ASEAN – Filipina Dan Vietnam


JKGR-(IDB) : Asia Tenggara, beranggotakan 10 negara, lebih dari 650 juta penduduk dengan lebih dari setengahnya adalah usia produktif, berisikan sumber daya alam dan sumber daya energi melimpah. Diiringi pertubuhan ekonomi yang terus menanjak dan potensi pasar yang terus berkembang, ASEAN adalah the rising stars of the world.


Tidak ada yang meragukan betapa menariknya ASEAN di mata dunia, dilihat dari sisi manapun ASEAN tetaplah menggairahkan bagi para pelaku kepentingan dunia. Dengan ekonomi yang terus tumbuh dan segala sumber daya alamnya, siapa yang tidak tertarik?! Secara sederhana dapat digambarkan, meningkatnya ekonomi ASEAN akan secara otomatis meningkatkan pendapatan perkapita. Jika pendapatan perkapita meningkat maka daya beli dan tingkat konsumsi juga akan meningkat. Bila daya beli dan konsumsi meningkat, dengan 650 juta penduduknya berikut potensi belanja negara pada semua sektor. Maka bisa dibayangkan betapa menggiurkan potensi pasar ASEAN bagi industri dunia, laksana putri cantik pujaan segala bangsa.

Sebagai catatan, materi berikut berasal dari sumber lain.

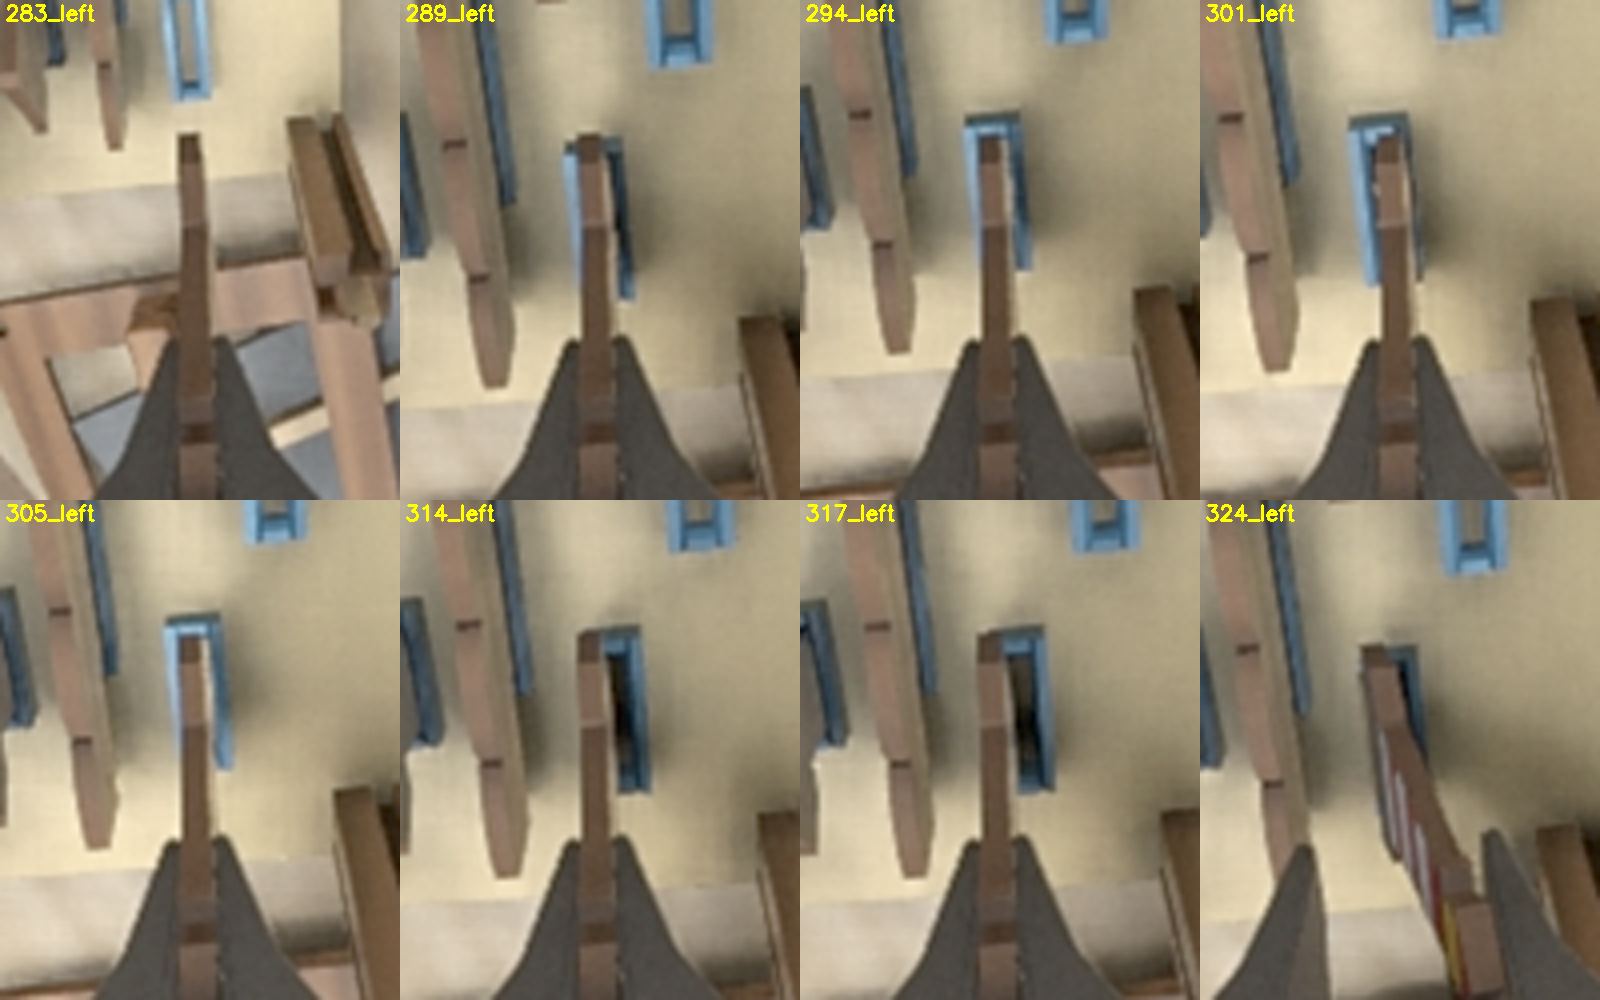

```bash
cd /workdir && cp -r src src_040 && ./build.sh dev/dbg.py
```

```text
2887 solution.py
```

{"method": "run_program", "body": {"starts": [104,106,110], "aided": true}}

ASEAN juga dikaruniai dengan bumi yang kaya sumber daya alam berharga, mulai dari bermacam macam barang tambang sampai dengan aneka sumber energi. Ditengah krisis energi dunia dan kelesuan ekonomi Eropa dan Amerika, tak ayal jika mata negara – negara besar tertuju pada ASEAN. Permasalahannya, perhatian yang berlebih dari negara besar akan cenderung melahirkan konflik yang tercipta dari tarik menarik kepentingan baik itu horisontal maupun vertikal. Hal ini secara tidak langsung akan mendorong negara – negara kawasan untuk mempersenjatai diri demi melindungi kepentingannya sehingga mendorong terciptanya rasa ketidak percayaan antar sesama negara kawasan, yang pada praktiknya kemudian dimanfaatkan oleh para pihak ketiga. Jika saja ASEAN dapat lebih solid serta bersatu dalam satu pikiran dan tujuan, ASEAN akan menjadi kekuatan ekonomi yang bahkan mampu menyaingi NATO.


Cepat atau lambat ASEAN perlu memandang ke dalam diri mereka sendiri dan berfokus pada diri sendiri dalam rangka mendorong kemajuan bersama. Jalan menuju kesana telah dirintis dengan menciptakan perjanjian kerjasama “Masyarakat Ekonomi ASEAN” yang akan dilakasanakan pada 2015 mendatang. MEA sendiri dirancang untuk dapat meningkatkan pertumbuhan ekonomi ASEAN, menciptakan pasar regional yang berfokus kedalam, menarik investasi masuk serta meningkatkan daya saing ASEAN pada persaingan global. MEA adalah bentuk kesadaran diri ASEAN atas kekuatan yang dimilikinya serta sebentuk upaya untuk mewujudkan potensi tersebut. Pertanyaannya adalah, apa pengaruh MEA pada dunia, serta antara ekonomi ASEAN yang bersatu dan ekonomi ASEAN yang terpecah manakah yang lebih menguntungkan bagi para negara besar?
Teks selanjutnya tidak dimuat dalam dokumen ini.